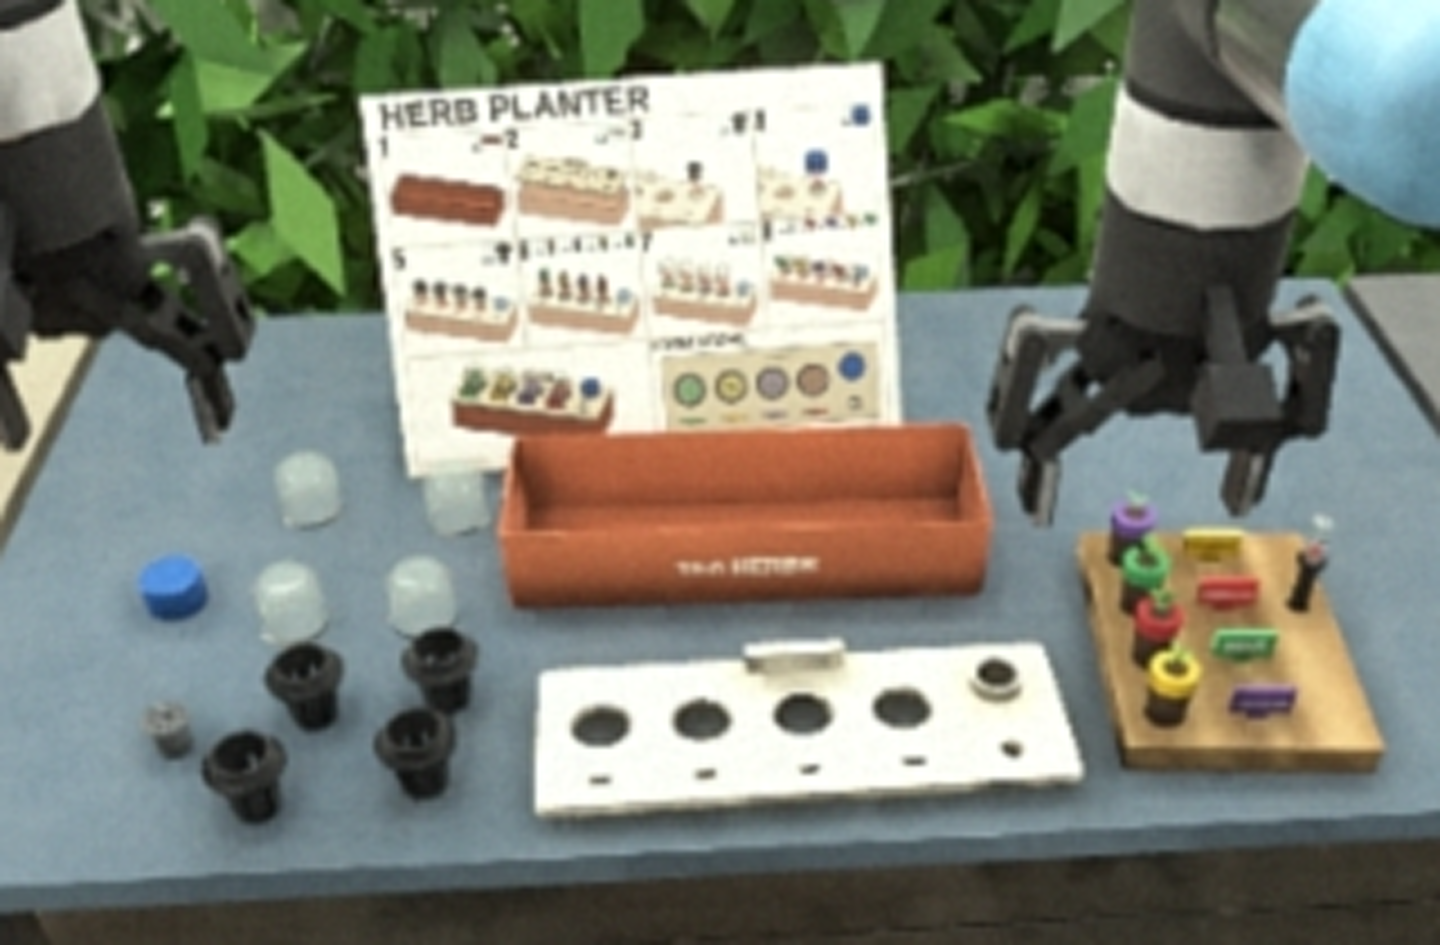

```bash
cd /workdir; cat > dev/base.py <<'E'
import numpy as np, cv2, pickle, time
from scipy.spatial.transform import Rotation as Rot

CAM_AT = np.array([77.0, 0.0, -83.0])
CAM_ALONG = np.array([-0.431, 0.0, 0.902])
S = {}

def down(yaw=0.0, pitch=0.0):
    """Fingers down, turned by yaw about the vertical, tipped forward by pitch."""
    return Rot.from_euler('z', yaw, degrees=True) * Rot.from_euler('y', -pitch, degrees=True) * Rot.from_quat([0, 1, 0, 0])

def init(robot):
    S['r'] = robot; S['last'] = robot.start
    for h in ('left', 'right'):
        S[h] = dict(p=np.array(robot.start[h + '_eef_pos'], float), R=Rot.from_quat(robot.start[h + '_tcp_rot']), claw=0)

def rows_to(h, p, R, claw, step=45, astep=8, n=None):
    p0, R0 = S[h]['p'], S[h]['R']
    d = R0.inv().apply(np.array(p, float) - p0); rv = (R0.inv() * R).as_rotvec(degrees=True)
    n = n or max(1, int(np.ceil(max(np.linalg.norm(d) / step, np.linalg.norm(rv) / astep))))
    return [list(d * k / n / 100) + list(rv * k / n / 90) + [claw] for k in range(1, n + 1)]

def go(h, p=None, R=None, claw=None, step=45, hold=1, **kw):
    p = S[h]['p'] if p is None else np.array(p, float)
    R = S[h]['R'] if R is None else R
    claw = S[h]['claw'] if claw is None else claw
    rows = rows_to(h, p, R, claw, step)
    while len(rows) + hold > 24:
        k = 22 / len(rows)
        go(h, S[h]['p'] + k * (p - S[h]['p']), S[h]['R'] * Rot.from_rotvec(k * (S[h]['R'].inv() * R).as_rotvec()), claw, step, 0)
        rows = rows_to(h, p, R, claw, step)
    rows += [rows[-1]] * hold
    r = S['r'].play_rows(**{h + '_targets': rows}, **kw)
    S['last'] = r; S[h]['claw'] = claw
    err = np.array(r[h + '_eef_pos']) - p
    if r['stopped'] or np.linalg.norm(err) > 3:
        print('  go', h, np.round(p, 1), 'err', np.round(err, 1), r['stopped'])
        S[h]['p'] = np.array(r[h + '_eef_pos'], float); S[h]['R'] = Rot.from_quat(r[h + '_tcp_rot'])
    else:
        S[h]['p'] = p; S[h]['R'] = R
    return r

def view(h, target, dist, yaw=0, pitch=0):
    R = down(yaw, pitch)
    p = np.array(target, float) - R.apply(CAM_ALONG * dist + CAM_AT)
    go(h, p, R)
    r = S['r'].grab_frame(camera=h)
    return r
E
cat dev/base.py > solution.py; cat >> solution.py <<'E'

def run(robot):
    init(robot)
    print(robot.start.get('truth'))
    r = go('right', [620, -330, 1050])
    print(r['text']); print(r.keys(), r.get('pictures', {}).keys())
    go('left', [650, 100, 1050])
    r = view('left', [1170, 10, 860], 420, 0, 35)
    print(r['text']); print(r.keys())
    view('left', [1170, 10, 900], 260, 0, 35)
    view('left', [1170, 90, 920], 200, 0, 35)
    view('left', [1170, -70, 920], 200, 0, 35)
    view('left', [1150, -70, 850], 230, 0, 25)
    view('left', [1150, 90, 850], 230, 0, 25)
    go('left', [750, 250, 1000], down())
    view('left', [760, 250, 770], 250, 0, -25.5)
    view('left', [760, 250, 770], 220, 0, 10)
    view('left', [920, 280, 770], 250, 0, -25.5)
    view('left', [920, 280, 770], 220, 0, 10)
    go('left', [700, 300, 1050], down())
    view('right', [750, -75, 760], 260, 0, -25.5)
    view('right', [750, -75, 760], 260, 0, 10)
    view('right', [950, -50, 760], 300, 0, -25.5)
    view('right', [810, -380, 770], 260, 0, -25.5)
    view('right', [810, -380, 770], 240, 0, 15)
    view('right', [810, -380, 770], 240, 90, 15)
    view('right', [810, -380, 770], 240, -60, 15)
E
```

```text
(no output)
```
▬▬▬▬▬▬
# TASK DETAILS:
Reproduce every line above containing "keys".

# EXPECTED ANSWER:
    print(r['text']); print(r.keys(), r.get('pictures', {}).keys())
    print(r['text']); print(r.keys())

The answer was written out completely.